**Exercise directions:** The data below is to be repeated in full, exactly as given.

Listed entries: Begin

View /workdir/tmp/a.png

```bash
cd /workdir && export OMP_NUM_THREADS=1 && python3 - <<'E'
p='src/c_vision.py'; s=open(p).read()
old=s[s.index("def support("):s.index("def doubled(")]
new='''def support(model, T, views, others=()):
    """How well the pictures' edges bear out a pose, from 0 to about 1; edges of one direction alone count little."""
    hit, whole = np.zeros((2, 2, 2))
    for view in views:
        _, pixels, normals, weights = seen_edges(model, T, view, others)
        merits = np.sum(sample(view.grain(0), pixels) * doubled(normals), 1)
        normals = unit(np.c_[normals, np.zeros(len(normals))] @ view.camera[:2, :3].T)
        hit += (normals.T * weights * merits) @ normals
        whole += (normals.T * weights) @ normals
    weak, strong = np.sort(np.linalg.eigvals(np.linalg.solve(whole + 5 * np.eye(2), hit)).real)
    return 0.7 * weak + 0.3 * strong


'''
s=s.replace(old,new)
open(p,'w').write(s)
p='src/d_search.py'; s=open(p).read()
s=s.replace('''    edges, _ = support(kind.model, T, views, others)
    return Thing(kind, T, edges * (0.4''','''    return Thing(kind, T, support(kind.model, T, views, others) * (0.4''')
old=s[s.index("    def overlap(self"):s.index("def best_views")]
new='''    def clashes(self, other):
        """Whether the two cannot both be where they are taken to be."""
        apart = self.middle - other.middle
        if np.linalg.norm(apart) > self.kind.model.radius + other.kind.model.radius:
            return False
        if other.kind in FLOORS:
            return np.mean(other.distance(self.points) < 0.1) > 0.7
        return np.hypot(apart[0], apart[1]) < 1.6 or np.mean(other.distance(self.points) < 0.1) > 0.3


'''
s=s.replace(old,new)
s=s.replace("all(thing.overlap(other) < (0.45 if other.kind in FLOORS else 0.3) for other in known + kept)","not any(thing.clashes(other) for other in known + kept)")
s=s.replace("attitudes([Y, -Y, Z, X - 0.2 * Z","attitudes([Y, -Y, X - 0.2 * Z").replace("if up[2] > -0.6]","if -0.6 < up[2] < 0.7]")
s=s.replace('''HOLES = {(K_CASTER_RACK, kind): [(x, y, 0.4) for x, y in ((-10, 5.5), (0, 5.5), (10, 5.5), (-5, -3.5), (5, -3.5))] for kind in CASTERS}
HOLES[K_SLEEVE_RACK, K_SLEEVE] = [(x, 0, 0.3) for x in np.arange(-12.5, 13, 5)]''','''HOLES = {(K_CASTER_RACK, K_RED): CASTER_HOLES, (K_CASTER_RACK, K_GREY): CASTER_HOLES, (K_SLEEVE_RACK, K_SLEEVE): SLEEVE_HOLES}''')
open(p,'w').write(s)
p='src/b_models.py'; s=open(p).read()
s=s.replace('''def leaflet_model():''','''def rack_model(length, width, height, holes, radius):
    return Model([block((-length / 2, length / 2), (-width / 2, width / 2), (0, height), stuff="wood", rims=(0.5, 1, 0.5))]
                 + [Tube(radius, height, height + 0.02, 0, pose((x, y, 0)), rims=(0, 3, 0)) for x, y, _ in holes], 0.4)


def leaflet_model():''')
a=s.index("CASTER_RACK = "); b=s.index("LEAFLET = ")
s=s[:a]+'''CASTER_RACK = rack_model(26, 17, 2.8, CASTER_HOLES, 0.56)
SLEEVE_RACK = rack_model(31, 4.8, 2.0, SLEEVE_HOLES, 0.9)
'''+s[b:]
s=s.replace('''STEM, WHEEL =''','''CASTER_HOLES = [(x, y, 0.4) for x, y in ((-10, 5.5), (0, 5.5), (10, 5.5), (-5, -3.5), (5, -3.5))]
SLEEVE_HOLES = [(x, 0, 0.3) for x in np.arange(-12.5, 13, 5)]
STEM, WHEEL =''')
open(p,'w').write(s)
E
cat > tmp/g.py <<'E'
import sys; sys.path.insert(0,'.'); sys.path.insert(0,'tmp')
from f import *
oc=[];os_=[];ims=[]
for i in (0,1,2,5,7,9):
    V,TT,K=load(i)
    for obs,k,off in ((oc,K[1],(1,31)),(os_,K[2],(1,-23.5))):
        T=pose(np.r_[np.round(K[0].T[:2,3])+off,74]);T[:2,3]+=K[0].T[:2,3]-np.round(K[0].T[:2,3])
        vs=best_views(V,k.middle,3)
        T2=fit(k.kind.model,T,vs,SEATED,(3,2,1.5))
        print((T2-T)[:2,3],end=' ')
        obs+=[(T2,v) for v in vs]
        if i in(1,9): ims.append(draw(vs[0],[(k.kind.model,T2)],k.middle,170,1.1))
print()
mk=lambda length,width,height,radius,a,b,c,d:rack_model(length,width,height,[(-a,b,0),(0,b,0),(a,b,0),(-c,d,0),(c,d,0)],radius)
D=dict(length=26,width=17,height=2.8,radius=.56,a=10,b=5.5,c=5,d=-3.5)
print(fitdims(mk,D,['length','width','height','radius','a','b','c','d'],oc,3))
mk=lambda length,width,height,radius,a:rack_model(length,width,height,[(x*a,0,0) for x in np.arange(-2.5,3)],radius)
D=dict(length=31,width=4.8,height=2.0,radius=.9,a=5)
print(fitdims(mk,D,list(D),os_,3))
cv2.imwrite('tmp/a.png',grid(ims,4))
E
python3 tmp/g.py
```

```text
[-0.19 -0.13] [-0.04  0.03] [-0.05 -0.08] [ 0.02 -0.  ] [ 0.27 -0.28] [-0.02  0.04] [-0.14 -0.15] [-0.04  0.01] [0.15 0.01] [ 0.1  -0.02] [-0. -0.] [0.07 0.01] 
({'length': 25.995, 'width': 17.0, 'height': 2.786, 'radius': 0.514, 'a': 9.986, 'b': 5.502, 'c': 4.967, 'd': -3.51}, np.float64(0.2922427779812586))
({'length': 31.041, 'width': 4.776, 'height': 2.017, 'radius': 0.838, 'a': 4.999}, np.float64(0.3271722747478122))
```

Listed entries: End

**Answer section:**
View /workdir/tmp/a.png

```bash
cd /workdir && export OMP_NUM_THREADS=1 && python3 - <<'E'
p='src/c_vision.py'; s=open(p).read()
old=s[s.index("def support("):s.index("def doubled(")]
new='''def support(model, T, views, others=()):
    """How well the pictures' edges bear out a pose, from 0 to about 1; edges of one direction alone count little."""
    hit, whole = np.zeros((2, 2, 2))
    for view in views:
        _, pixels, normals, weights = seen_edges(model, T, view, others)
        merits = np.sum(sample(view.grain(0), pixels) * doubled(normals), 1)
        normals = unit(np.c_[normals, np.zeros(len(normals))] @ view.camera[:2, :3].T)
        hit += (normals.T * weights * merits) @ normals
        whole += (normals.T * weights) @ normals
    weak, strong = np.sort(np.linalg.eigvals(np.linalg.solve(whole + 5 * np.eye(2), hit)).real)
    return 0.7 * weak + 0.3 * strong


'''
s=s.replace(old,new)
open(p,'w').write(s)
p='src/d_search.py'; s=open(p).read()
s=s.replace('''    edges, _ = support(kind.model, T, views, others)
    return Thing(kind, T, edges * (0.4''','''    return Thing(kind, T, support(kind.model, T, views, others) * (0.4''')
old=s[s.index("    def overlap(self"):s.index("def best_views")]
new='''    def clashes(self, other):
        """Whether the two cannot both be where they are taken to be."""
        apart = self.middle - other.middle
        if np.linalg.norm(apart) > self.kind.model.radius + other.kind.model.radius:
            return False
        if other.kind in FLOORS:
            return np.mean(other.distance(self.points) < 0.1) > 0.7
        return np.hypot(apart[0], apart[1]) < 1.6 or np.mean(other.distance(self.points) < 0.1) > 0.3


'''
s=s.replace(old,new)
s=s.replace("all(thing.overlap(other) < (0.45 if other.kind in FLOORS else 0.3) for other in known + kept)","not any(thing.clashes(other) for other in known + kept)")
s=s.replace("attitudes([Y, -Y, Z, X - 0.2 * Z","attitudes([Y, -Y, X - 0.2 * Z").replace("if up[2] > -0.6]","if -0.6 < up[2] < 0.7]")
s=s.replace('''HOLES = {(K_CASTER_RACK, kind): [(x, y, 0.4) for x, y in ((-10, 5.5), (0, 5.5), (10, 5.5), (-5, -3.5), (5, -3.5))] for kind in CASTERS}
HOLES[K_SLEEVE_RACK, K_SLEEVE] = [(x, 0, 0.3) for x in np.arange(-12.5, 13, 5)]''','''HOLES = {(K_CASTER_RACK, K_RED): CASTER_HOLES, (K_CASTER_RACK, K_GREY): CASTER_HOLES, (K_SLEEVE_RACK, K_SLEEVE): SLEEVE_HOLES}''')
open(p,'w').write(s)
p='src/b_models.py'; s=open(p).read()
s=s.replace('''def leaflet_model():''','''def rack_model(length, width, height, holes, radius):
    return Model([block((-length / 2, length / 2), (-width / 2, width / 2), (0, height), stuff="wood", rims=(0.5, 1, 0.5))]
                 + [Tube(radius, height, height + 0.02, 0, pose((x, y, 0)), rims=(0, 3, 0)) for x, y, _ in holes], 0.4)


def leaflet_model():''')
a=s.index("CASTER_RACK = "); b=s.index("LEAFLET = ")
s=s[:a]+'''CASTER_RACK = rack_model(26, 17, 2.8, CASTER_HOLES, 0.56)
SLEEVE_RACK = rack_model(31, 4.8, 2.0, SLEEVE_HOLES, 0.9)
'''+s[b:]
s=s.replace('''STEM, WHEEL =''','''CASTER_HOLES = [(x, y, 0.4) for x, y in ((-10, 5.5), (0, 5.5), (10, 5.5), (-5, -3.5), (5, -3.5))]
SLEEVE_HOLES = [(x, 0, 0.3) for x in np.arange(-12.5, 13, 5)]
STEM, WHEEL =''')
open(p,'w').write(s)
E
cat > tmp/g.py <<'E'
import sys; sys.path.insert(0,'.'); sys.path.insert(0,'tmp')
from f import *
oc=[];os_=[];ims=[]
for i in (0,1,2,5,7,9):
    V,TT,K=load(i)
    for obs,k,off in ((oc,K[1],(1,31)),(os_,K[2],(1,-23.5))):
        T=pose(np.r_[np.round(K[0].T[:2,3])+off,74]);T[:2,3]+=K[0].T[:2,3]-np.round(K[0].T[:2,3])
        vs=best_views(V,k.middle,3)
        T2=fit(k.kind.model,T,vs,SEATED,(3,2,1.5))
        print((T2-T)[:2,3],end=' ')
        obs+=[(T2,v) for v in vs]
        if i in(1,9): ims.append(draw(vs[0],[(k.kind.model,T2)],k.middle,170,1.1))
print()
mk=lambda length,width,height,radius,a,b,c,d:rack_model(length,width,height,[(-a,b,0),(0,b,0),(a,b,0),(-c,d,0),(c,d,0)],radius)
D=dict(length=26,width=17,height=2.8,radius=.56,a=10,b=5.5,c=5,d=-3.5)
print(fitdims(mk,D,['length','width','height','radius','a','b','c','d'],oc,3))
mk=lambda length,width,height,radius,a:rack_model(length,width,height,[(x*a,0,0) for x in np.arange(-2.5,3)],radius)
D=dict(length=31,width=4.8,height=2.0,radius=.9,a=5)
print(fitdims(mk,D,list(D),os_,3))
cv2.imwrite('tmp/a.png',grid(ims,4))
E
python3 tmp/g.py
```

```text
[-0.19 -0.13] [-0.04  0.03] [-0.05 -0.08] [ 0.02 -0.  ] [ 0.27 -0.28] [-0.02  0.04] [-0.14 -0.15] [-0.04  0.01] [0.15 0.01] [ 0.1  -0.02] [-0. -0.] [0.07 0.01] 
({'length': 25.995, 'width': 17.0, 'height': 2.786, 'radius': 0.514, 'a': 9.986, 'b': 5.502, 'c': 4.967, 'd': -3.51}, np.float64(0.2922427779812586))
({'length': 31.041, 'width': 4.776, 'height': 2.017, 'radius': 0.838, 'a': 4.999}, np.float64(0.3271722747478122))
```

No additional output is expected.